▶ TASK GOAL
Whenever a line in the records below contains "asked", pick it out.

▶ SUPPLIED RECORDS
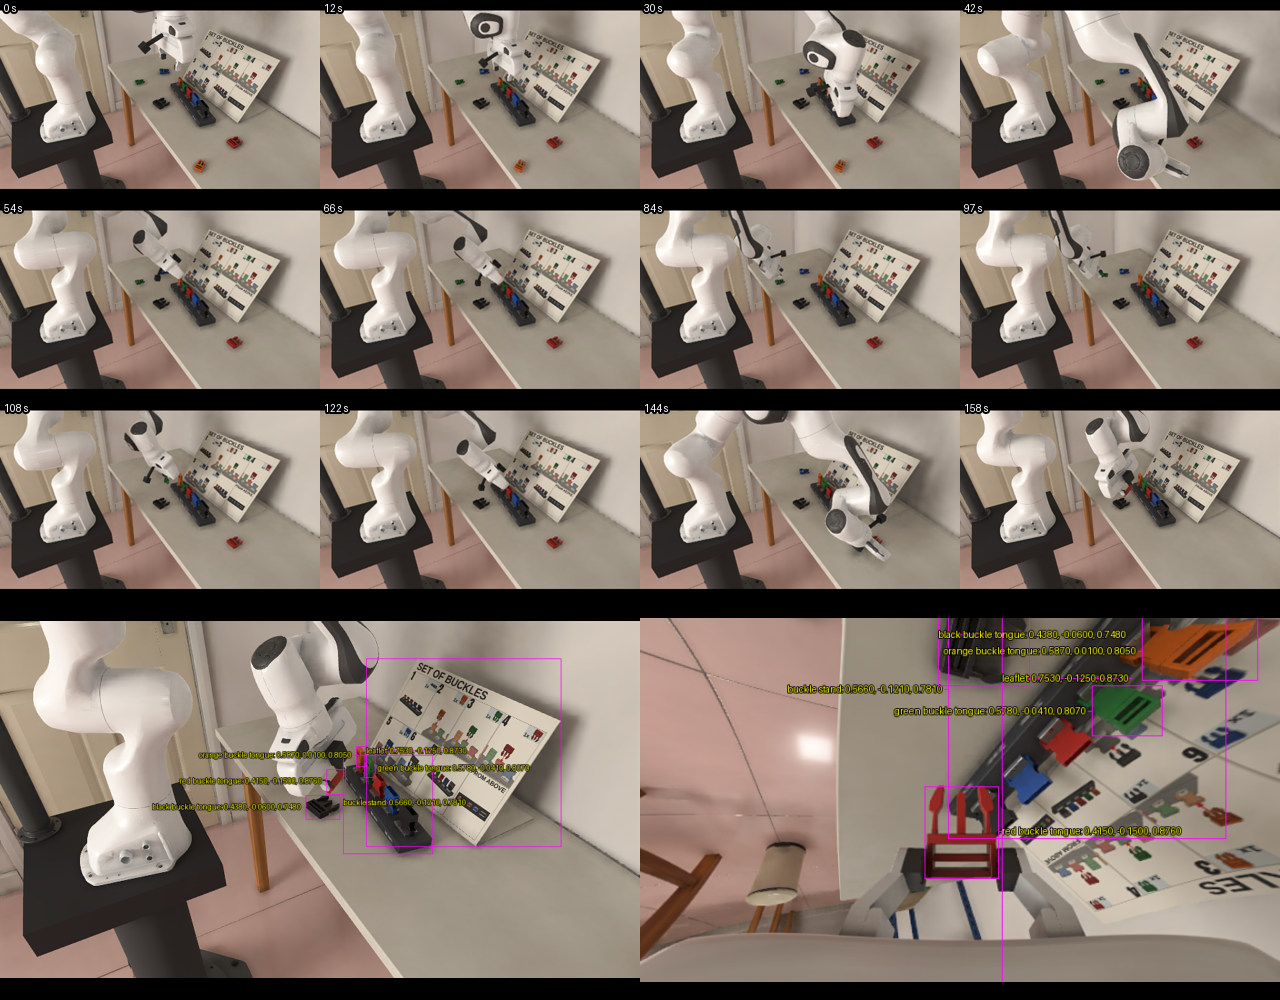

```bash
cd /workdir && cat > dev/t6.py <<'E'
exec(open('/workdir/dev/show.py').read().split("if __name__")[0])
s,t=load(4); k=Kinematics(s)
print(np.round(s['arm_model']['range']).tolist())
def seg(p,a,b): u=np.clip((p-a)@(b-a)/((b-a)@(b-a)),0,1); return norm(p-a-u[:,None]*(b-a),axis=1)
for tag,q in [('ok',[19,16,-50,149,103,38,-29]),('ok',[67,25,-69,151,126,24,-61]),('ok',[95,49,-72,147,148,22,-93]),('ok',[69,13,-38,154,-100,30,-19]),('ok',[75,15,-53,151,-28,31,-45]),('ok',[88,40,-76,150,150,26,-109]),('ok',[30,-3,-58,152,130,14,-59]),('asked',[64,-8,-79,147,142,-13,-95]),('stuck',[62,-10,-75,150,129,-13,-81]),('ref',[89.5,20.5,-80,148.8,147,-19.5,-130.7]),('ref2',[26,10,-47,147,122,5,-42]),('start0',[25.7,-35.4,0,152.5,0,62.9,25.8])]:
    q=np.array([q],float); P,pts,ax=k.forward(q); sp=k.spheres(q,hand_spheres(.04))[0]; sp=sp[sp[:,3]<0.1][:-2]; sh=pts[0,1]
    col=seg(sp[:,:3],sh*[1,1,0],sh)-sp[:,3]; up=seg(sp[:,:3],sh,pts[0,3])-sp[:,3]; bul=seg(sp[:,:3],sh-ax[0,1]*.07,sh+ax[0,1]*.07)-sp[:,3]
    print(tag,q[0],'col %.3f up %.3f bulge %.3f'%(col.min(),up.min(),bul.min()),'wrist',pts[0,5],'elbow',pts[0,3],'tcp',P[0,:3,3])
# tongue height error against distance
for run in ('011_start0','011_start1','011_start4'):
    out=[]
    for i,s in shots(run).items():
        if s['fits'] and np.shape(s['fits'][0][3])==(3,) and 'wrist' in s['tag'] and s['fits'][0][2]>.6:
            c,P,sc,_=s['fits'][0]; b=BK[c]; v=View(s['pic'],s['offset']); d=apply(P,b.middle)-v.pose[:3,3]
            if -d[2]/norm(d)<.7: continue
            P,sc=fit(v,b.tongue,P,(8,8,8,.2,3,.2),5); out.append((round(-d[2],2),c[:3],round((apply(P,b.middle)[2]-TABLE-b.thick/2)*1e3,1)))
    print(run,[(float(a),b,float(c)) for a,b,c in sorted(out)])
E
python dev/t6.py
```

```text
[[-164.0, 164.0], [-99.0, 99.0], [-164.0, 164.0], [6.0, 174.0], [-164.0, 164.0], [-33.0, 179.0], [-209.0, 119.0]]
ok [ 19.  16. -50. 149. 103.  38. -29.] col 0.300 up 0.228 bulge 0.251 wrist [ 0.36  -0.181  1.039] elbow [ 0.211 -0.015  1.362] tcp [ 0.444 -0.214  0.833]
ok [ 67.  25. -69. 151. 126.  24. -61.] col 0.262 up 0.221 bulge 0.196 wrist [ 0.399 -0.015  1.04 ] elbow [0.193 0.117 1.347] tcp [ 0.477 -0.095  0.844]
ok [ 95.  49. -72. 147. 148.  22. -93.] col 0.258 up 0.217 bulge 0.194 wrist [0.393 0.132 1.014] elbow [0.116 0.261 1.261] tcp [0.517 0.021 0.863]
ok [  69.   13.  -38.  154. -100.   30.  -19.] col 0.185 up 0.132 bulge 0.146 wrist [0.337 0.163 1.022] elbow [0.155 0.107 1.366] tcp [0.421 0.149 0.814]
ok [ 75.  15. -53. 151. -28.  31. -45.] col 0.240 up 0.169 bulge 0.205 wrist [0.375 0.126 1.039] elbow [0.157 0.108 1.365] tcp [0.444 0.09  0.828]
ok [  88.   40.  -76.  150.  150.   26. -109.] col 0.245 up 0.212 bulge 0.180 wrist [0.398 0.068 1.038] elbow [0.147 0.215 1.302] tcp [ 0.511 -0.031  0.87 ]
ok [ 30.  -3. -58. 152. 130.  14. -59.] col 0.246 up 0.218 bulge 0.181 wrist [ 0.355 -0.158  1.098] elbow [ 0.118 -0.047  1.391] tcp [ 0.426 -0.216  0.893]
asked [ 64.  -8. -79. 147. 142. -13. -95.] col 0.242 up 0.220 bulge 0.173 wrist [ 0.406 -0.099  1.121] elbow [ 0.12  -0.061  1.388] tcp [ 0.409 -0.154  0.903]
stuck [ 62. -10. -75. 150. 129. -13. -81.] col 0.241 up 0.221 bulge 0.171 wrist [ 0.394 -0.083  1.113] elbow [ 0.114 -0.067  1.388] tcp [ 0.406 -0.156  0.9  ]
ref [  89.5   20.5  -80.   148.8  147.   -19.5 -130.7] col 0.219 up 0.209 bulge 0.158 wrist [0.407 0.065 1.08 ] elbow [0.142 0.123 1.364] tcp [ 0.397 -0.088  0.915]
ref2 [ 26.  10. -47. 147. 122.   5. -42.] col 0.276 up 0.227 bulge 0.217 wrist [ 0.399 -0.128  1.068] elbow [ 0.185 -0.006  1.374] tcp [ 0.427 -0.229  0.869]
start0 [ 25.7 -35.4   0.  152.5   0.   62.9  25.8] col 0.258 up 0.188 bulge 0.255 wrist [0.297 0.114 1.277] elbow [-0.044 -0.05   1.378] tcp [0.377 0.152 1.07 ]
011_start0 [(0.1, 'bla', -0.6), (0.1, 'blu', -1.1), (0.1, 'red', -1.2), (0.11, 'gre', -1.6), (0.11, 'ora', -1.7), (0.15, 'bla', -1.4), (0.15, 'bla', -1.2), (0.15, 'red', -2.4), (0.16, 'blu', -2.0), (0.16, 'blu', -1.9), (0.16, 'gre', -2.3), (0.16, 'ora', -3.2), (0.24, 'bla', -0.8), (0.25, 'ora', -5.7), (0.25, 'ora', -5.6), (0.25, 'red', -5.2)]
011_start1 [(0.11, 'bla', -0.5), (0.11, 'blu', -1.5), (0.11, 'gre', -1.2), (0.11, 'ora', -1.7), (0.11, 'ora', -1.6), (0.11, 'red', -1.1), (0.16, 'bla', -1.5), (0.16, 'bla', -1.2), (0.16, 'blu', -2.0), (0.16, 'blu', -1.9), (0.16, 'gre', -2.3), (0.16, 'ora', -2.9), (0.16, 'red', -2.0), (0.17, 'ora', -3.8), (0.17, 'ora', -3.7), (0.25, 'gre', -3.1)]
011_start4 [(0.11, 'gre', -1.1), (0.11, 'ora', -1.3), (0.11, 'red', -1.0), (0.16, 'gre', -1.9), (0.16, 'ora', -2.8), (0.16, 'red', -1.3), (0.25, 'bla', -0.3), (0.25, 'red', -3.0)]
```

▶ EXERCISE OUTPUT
for tag,q in [('ok',[19,16,-50,149,103,38,-29]),('ok',[67,25,-69,151,126,24,-61]),('ok',[95,49,-72,147,148,22,-93]),('ok',[69,13,-38,154,-100,30,-19]),('ok',[75,15,-53,151,-28,31,-45]),('ok',[88,40,-76,150,150,26,-109]),('ok',[30,-3,-58,152,130,14,-59]),('asked',[64,-8,-79,147,142,-13,-95]),('stuck',[62,-10,-75,150,129,-13,-81]),('ref',[89.5,20.5,-80,148.8,147,-19.5,-130.7]),('ref2',[26,10,-47,147,122,5,-42]),('start0',[25.7,-35.4,0,152.5,0,62.9,25.8])]:
asked [ 64.  -8. -79. 147. 142. -13. -95.] col 0.242 up 0.220 bulge 0.173 wrist [ 0.406 -0.099  1.121] elbow [ 0.12  -0.061  1.388] tcp [ 0.409 -0.154  0.903]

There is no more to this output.